For me, the biggest mystery is whether “There is an I in me.”  I decided to write this blog post.  I have decided that next I will walk my dog and then do some house chores.  My physical body will do what I tell it to do (usually).  My physical brain has made the decision.  But if my brain is in fact completely material (physical) made up of decidedly material neurons, none of which knows it is alive or has free will, none of which can think or make a decision, none of which remembers a single thing about the past or gives a toss about the future, all of which are living only insofar as they are part of a living organism but if were cut out would be dead as a doornail, all of which are made up of molecules that are themselves not living – if all of that is true, as I think it is, how do *I* know that I’m alive, have free will, can make decisions, have memories, and know what I’m doing.  What is actually thinking and making my decisions, if it’s not “I”?  But how can molecules *decide*?

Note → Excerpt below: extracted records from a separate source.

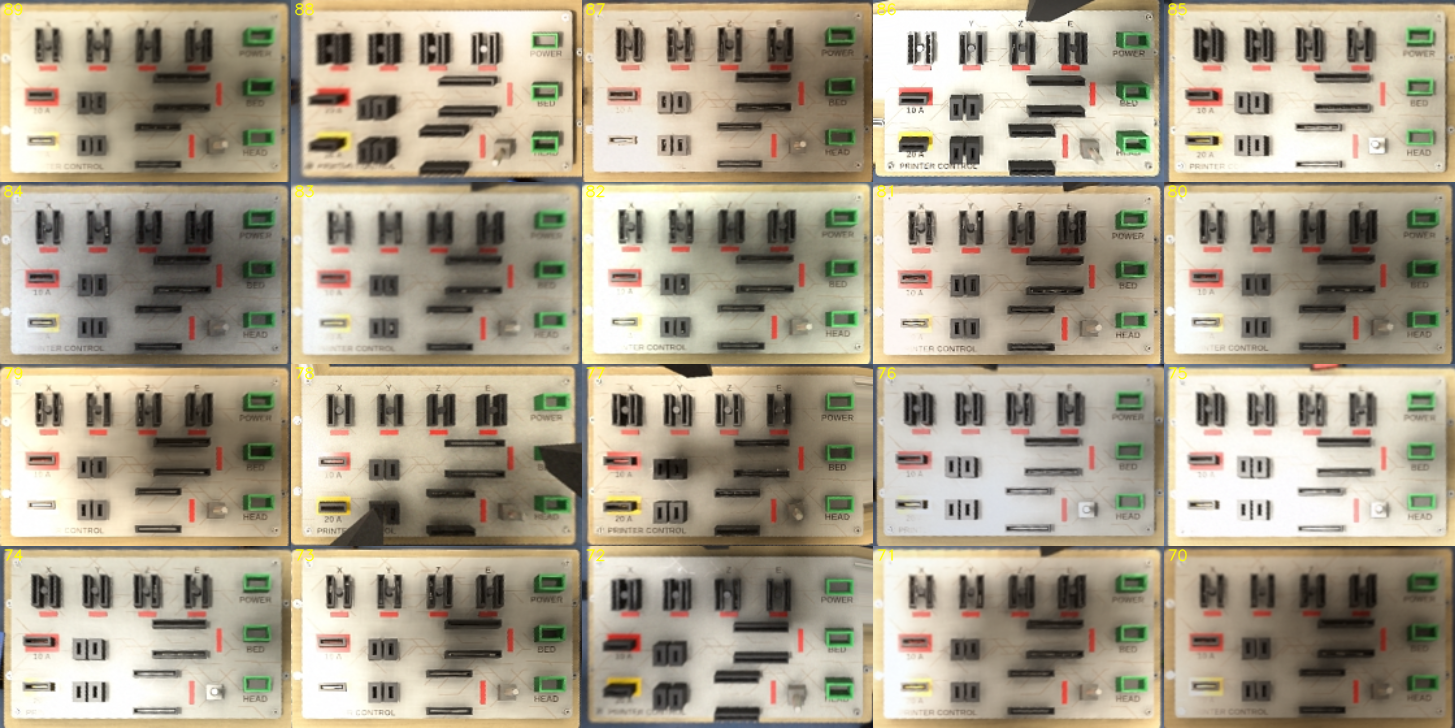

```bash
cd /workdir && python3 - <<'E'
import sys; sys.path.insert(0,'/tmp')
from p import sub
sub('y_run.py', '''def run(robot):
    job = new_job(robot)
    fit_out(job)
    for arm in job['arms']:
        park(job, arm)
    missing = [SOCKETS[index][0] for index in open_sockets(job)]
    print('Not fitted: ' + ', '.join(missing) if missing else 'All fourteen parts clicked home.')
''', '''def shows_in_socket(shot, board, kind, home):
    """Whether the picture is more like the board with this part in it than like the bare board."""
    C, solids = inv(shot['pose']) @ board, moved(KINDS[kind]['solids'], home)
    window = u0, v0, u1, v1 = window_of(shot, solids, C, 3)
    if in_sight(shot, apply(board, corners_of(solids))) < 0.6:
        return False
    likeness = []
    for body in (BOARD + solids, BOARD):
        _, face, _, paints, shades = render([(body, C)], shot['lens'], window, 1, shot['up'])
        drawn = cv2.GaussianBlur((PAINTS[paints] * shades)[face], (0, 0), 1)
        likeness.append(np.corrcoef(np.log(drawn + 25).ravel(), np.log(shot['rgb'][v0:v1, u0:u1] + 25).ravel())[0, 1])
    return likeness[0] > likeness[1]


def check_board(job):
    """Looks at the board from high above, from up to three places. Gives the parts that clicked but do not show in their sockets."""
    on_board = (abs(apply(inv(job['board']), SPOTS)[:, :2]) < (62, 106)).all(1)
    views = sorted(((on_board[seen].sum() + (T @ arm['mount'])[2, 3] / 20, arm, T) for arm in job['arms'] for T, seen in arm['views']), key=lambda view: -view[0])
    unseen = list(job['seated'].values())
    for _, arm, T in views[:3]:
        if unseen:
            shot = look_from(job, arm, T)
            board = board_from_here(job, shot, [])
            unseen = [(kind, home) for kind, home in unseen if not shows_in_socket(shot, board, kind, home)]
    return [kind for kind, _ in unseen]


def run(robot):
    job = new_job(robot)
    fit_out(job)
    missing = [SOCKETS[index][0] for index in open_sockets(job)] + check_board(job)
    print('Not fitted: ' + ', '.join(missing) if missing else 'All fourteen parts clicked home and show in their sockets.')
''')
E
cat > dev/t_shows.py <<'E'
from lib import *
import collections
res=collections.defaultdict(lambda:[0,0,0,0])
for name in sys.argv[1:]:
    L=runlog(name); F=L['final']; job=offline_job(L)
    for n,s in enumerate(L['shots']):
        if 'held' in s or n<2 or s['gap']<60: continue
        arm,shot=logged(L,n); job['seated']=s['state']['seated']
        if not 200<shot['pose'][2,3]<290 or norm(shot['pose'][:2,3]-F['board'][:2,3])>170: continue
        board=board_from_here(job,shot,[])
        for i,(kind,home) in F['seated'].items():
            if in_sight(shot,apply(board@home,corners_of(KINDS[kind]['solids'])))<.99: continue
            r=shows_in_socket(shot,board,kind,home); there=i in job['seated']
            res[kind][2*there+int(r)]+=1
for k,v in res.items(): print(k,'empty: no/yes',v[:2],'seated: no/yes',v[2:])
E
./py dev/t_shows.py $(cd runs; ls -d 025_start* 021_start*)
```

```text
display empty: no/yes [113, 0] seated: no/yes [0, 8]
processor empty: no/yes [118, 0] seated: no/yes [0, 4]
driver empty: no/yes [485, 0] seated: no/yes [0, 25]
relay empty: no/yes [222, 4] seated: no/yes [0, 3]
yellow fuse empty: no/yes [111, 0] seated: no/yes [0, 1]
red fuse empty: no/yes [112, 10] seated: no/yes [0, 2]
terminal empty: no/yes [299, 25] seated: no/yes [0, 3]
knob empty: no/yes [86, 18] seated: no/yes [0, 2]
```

That’s my dilemma.  What do you think?

[i] I should stress that my not knowing how non-material explanations can work also doesn’t mean that there aren’t non-material explanations either.  I’m a materialist simply because I don’t think there are any good reasons (and certainly any *evidence*) that non-material entities that might affect my brain exist, in general, and I see *tons* of evidence for material explanations for just about everything, in general.   And I really shouldn’t be saying this because now I’ll be getting TONS of responses from readers giving me the evidence for God based on their spiritual experiences.  I get that.  It used to be my view too.  But I think there are always material explanations for these experiences too (involving the brain).

[*]The following anecdote is told of William James. […] After a lecture on cosmology and the structure of the solar system, James was accosted by a little old lady.

“Your theory that the sun is the centre of the solar system, and the earth is a ball which rotates around it has a very convincing ring to it, Mr. James, but it’s wrong. I’ve got a better theory,” said the little old lady.

“And what is that, madam?” inquired James politely.

“That we live on a crust of earth which is on the back of a giant turtle.”

Not wishing to demolish this absurd little theory by bringing to bear the masses of scientific evidence he had at his command, James decided to gently dissuade his opponent by making her see some of the inadequacies of her position.

“If your theory is correct, madam,” he asked, “what does this turtle stand on?”

“You’re a very clever man, Mr. James, and that’s a very good question,” replied the little old lady, “but I have an answer to it. And it’s this: The first turtle stands on the back of a second, far larger, turtle, who stands directly under him.”

“But what does this second turtle stand on?” persisted James patiently.

To this, the little old lady crowed triumphantly,

“It’s no use, Mr. James—it’s turtles all the way down.”